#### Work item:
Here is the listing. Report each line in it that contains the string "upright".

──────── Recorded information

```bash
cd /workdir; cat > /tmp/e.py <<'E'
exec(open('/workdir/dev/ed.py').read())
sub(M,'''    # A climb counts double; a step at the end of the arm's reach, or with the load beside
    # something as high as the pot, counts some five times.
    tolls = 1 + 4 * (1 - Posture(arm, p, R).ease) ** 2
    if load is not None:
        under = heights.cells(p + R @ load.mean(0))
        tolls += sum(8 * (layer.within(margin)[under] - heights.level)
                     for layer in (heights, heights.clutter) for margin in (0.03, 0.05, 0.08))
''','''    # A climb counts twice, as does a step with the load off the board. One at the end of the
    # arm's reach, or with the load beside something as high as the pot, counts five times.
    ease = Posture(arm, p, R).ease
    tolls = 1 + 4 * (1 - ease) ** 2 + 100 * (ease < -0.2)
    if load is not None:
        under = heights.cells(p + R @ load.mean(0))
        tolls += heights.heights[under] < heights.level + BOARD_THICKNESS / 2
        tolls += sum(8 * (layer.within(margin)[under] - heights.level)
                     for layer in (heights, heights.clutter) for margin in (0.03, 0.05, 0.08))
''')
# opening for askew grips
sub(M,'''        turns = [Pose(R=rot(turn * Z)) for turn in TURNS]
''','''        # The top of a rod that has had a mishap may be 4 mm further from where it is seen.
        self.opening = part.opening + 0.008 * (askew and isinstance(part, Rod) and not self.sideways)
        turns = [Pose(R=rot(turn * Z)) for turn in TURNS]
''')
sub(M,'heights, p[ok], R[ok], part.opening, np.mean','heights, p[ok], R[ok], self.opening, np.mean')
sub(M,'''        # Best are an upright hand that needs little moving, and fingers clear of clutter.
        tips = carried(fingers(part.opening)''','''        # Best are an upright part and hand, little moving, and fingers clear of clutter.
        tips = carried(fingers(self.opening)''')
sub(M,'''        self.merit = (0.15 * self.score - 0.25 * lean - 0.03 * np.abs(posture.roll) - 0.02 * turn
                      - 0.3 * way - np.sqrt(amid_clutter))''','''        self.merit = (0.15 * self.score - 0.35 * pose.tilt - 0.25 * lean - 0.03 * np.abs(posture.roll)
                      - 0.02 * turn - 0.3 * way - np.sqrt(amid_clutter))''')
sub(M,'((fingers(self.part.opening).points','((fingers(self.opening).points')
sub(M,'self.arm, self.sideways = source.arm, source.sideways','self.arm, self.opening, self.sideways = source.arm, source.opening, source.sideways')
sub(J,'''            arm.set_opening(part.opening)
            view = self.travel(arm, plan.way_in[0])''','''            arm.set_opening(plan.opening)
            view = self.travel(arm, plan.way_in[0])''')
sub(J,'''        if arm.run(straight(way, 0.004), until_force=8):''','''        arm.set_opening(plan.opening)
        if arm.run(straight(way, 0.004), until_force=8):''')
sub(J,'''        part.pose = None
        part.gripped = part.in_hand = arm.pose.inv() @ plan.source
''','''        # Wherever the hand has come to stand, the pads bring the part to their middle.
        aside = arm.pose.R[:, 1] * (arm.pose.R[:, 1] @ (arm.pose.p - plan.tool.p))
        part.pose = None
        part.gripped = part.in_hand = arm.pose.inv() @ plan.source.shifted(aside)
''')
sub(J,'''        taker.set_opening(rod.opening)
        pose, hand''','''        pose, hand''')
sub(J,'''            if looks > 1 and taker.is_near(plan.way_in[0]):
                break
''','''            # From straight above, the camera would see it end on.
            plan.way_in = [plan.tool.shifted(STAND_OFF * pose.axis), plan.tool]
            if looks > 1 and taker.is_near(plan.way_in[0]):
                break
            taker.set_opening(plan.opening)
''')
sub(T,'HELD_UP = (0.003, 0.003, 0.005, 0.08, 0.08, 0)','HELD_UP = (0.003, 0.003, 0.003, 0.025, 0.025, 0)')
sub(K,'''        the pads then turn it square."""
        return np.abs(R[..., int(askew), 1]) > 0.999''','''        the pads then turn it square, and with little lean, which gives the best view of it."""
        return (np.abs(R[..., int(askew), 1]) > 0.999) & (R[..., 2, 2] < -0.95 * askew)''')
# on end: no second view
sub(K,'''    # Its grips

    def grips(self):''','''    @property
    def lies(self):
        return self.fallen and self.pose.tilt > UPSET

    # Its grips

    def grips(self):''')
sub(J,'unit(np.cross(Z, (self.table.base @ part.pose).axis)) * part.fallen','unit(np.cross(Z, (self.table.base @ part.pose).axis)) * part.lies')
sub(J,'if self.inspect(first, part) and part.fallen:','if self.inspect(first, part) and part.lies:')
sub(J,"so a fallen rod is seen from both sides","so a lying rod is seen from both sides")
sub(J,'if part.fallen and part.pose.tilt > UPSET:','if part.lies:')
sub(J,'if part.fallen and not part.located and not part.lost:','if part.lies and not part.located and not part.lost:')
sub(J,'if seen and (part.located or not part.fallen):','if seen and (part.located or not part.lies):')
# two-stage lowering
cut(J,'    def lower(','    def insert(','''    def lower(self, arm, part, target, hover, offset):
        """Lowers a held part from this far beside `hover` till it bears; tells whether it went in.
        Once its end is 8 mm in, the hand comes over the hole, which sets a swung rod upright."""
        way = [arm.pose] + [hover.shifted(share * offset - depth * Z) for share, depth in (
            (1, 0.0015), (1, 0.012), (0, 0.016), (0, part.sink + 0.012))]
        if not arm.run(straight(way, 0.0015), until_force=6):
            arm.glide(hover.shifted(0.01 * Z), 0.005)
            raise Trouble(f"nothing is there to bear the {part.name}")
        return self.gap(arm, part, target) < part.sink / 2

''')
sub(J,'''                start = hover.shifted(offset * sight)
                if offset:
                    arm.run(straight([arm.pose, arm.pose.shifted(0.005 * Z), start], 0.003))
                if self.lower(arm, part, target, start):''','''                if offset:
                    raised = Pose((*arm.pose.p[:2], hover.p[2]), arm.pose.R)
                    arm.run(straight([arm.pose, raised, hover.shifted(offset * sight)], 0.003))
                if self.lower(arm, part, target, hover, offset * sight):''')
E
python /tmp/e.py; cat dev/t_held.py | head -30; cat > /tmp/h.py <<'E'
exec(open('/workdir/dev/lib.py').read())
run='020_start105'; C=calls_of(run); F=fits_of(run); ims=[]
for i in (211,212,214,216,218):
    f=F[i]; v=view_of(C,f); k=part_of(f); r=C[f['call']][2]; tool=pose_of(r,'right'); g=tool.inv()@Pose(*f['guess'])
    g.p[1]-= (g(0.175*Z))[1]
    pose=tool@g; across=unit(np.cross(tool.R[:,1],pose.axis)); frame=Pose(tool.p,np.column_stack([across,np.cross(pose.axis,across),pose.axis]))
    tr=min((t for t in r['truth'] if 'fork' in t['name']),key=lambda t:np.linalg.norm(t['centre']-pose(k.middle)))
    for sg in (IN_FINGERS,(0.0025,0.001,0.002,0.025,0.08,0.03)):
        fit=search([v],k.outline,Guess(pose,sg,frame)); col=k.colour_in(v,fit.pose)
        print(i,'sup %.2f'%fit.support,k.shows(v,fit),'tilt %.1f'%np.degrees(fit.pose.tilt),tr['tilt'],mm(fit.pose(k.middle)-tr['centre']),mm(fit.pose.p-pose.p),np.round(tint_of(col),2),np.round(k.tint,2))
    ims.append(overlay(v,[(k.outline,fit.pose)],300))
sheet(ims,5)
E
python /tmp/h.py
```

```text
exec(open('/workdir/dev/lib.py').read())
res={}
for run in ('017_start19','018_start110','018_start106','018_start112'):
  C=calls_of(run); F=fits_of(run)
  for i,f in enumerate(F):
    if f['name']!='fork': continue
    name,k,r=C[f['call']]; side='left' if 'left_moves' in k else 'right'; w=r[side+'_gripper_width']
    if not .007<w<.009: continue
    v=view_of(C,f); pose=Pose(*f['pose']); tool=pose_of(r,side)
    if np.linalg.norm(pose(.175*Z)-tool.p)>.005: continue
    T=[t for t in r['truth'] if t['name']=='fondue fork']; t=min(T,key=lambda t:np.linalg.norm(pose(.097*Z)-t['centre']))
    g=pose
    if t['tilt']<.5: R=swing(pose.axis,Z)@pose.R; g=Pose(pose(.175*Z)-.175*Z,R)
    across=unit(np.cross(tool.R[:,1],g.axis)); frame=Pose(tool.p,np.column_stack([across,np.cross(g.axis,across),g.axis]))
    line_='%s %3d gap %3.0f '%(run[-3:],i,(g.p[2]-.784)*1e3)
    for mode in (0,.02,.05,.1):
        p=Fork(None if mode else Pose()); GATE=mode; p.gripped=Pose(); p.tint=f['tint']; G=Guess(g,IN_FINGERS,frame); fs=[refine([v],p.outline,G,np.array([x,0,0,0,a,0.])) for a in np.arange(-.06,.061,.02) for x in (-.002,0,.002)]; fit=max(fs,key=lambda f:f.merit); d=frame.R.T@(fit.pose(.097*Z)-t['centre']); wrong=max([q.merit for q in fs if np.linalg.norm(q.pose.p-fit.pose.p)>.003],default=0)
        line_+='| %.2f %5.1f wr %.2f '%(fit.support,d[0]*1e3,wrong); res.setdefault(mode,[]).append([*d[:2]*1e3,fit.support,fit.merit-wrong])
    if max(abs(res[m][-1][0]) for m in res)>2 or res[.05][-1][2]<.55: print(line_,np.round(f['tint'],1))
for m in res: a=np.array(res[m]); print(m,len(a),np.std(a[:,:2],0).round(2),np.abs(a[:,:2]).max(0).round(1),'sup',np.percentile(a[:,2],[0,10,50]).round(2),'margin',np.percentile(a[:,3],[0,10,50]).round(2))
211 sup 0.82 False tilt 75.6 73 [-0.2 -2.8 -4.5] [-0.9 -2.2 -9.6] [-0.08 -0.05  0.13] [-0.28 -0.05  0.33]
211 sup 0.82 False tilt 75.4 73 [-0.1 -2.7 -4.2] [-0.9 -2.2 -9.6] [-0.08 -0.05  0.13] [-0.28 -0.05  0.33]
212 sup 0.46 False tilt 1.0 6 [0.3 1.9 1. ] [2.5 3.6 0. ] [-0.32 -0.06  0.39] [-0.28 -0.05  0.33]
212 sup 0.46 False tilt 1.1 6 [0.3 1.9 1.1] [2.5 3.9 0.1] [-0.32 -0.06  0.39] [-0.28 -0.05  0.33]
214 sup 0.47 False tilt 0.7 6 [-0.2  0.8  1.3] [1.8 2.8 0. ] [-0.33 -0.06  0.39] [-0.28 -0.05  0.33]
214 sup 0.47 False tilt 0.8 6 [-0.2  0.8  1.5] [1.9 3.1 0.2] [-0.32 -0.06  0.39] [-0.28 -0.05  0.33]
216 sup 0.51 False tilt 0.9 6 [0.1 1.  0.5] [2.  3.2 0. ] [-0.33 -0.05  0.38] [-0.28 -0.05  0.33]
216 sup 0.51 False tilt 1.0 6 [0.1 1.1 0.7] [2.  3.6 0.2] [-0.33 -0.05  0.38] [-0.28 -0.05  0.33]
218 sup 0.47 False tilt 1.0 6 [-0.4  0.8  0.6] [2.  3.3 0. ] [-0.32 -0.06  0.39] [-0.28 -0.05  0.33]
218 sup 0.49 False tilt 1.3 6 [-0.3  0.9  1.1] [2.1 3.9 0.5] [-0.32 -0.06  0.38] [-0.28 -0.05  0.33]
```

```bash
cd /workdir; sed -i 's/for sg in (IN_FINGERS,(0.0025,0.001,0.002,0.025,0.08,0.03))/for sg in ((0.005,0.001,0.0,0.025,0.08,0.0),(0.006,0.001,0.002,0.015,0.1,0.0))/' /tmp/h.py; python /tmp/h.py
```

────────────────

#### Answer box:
sub(M,'''        # Best are an upright hand that needs little moving, and fingers clear of clutter.
        tips = carried(fingers(part.opening)''','''        # Best are an upright part and hand, little moving, and fingers clear of clutter.
        Once its end is 8 mm in, the hand comes over the hole, which sets a swung rod upright."""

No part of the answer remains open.